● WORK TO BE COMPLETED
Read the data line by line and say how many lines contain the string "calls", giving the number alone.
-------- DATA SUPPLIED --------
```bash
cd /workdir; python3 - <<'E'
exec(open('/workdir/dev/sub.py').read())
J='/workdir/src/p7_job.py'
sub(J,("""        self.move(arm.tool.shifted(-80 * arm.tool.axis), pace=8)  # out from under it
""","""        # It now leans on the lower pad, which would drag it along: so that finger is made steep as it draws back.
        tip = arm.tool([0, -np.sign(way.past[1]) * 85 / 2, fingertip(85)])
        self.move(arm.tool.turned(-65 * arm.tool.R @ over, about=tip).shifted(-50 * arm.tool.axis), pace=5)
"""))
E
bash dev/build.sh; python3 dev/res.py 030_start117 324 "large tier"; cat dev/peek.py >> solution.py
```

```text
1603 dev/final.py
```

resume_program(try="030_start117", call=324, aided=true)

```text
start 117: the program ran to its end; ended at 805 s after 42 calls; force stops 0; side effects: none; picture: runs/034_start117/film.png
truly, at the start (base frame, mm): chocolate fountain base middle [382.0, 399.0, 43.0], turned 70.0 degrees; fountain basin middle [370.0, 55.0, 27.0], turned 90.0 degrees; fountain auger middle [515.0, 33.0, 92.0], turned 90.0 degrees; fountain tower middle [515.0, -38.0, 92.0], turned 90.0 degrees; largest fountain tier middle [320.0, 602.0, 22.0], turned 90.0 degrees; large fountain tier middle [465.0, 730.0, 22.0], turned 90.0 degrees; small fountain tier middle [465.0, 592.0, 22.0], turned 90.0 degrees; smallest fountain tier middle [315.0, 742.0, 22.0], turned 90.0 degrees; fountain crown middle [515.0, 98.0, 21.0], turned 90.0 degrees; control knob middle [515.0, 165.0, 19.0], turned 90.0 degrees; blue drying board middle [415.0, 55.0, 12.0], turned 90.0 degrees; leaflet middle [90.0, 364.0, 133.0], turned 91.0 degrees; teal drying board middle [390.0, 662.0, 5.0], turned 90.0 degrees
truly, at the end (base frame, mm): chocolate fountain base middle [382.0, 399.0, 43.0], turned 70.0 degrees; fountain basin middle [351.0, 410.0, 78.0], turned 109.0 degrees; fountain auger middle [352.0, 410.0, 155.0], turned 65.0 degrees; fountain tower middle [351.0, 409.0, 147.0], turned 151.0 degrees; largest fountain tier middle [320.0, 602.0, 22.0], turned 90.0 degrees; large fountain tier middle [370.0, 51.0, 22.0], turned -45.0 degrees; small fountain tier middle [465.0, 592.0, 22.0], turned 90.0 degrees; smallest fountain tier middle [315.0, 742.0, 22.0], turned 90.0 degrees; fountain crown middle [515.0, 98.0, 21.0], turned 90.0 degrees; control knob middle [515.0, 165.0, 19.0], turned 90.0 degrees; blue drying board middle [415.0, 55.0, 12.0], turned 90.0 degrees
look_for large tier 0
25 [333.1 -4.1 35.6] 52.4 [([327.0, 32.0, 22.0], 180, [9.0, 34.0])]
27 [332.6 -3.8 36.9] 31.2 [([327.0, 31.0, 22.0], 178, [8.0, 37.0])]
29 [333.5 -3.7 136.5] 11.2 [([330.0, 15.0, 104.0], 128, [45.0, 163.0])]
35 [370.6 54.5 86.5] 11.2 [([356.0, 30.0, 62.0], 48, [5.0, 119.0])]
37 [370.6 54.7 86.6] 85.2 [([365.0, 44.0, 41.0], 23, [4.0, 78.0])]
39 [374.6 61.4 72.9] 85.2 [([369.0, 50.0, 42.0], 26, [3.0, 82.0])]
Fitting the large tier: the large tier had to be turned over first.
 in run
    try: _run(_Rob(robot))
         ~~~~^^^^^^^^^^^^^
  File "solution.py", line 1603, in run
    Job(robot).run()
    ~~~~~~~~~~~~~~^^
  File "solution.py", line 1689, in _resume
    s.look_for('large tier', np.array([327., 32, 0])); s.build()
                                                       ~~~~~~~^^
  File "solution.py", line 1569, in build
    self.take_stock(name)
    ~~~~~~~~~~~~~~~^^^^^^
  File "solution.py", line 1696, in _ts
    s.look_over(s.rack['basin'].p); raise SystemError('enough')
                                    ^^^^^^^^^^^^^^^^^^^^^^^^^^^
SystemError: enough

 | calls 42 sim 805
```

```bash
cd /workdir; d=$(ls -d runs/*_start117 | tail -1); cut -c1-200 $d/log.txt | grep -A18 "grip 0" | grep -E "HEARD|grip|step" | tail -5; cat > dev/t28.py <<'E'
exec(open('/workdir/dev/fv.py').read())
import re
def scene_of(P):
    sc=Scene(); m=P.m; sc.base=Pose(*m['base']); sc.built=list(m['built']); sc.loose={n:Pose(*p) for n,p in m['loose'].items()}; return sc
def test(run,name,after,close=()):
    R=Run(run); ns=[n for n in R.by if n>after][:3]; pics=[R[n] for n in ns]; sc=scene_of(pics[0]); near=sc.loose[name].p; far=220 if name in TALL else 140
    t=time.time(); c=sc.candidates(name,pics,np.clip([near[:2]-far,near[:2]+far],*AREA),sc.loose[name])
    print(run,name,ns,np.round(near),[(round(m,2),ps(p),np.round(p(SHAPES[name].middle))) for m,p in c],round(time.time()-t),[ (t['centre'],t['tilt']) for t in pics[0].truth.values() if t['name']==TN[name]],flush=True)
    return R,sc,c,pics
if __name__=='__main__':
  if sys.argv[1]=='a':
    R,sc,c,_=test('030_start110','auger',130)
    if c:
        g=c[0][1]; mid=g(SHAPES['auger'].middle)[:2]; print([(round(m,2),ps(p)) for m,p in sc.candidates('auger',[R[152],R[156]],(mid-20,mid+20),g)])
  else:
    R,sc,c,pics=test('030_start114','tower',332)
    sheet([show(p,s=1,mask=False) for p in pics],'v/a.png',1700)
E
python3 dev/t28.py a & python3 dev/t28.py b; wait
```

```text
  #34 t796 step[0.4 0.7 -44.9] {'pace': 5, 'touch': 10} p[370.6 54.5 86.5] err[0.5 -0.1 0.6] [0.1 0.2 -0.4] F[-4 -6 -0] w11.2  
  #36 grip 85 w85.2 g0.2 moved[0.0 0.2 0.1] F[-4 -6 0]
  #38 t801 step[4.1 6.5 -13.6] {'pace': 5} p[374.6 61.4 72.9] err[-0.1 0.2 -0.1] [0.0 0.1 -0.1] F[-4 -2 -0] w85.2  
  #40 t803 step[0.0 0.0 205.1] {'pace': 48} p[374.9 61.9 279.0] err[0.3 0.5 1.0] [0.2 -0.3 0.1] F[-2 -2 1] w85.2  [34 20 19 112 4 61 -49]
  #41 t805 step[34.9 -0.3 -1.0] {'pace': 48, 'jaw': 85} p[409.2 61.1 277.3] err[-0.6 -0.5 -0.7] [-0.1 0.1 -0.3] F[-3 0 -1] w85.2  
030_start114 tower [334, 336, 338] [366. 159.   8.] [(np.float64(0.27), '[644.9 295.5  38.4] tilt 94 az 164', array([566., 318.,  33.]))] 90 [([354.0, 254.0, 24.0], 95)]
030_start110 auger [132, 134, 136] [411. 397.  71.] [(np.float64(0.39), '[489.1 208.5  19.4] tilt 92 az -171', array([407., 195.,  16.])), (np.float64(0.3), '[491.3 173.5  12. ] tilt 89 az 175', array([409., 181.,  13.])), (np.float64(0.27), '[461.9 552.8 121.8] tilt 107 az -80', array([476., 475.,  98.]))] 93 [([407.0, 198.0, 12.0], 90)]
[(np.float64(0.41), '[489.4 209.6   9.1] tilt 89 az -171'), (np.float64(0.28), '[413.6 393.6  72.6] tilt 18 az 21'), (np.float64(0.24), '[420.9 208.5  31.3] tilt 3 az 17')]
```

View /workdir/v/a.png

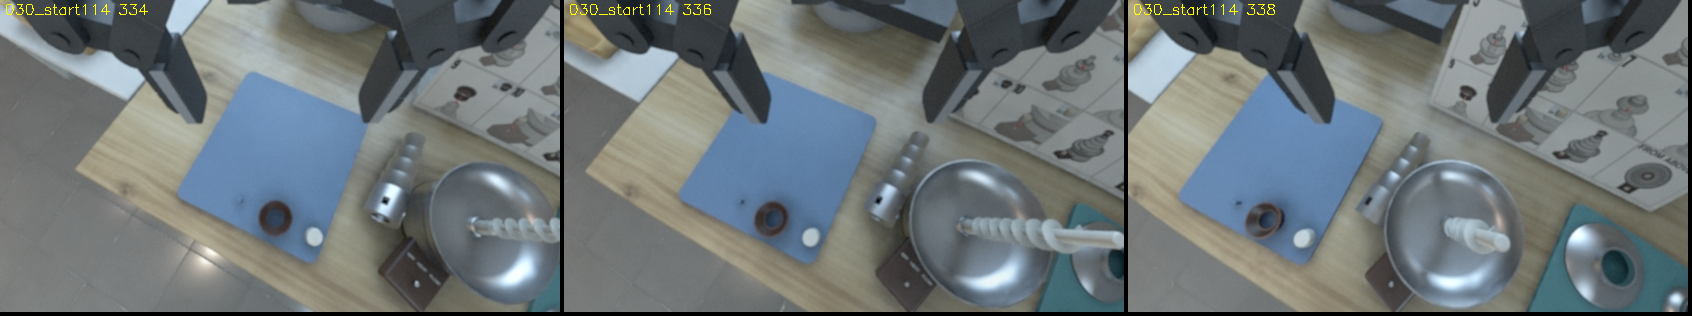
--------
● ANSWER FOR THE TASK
2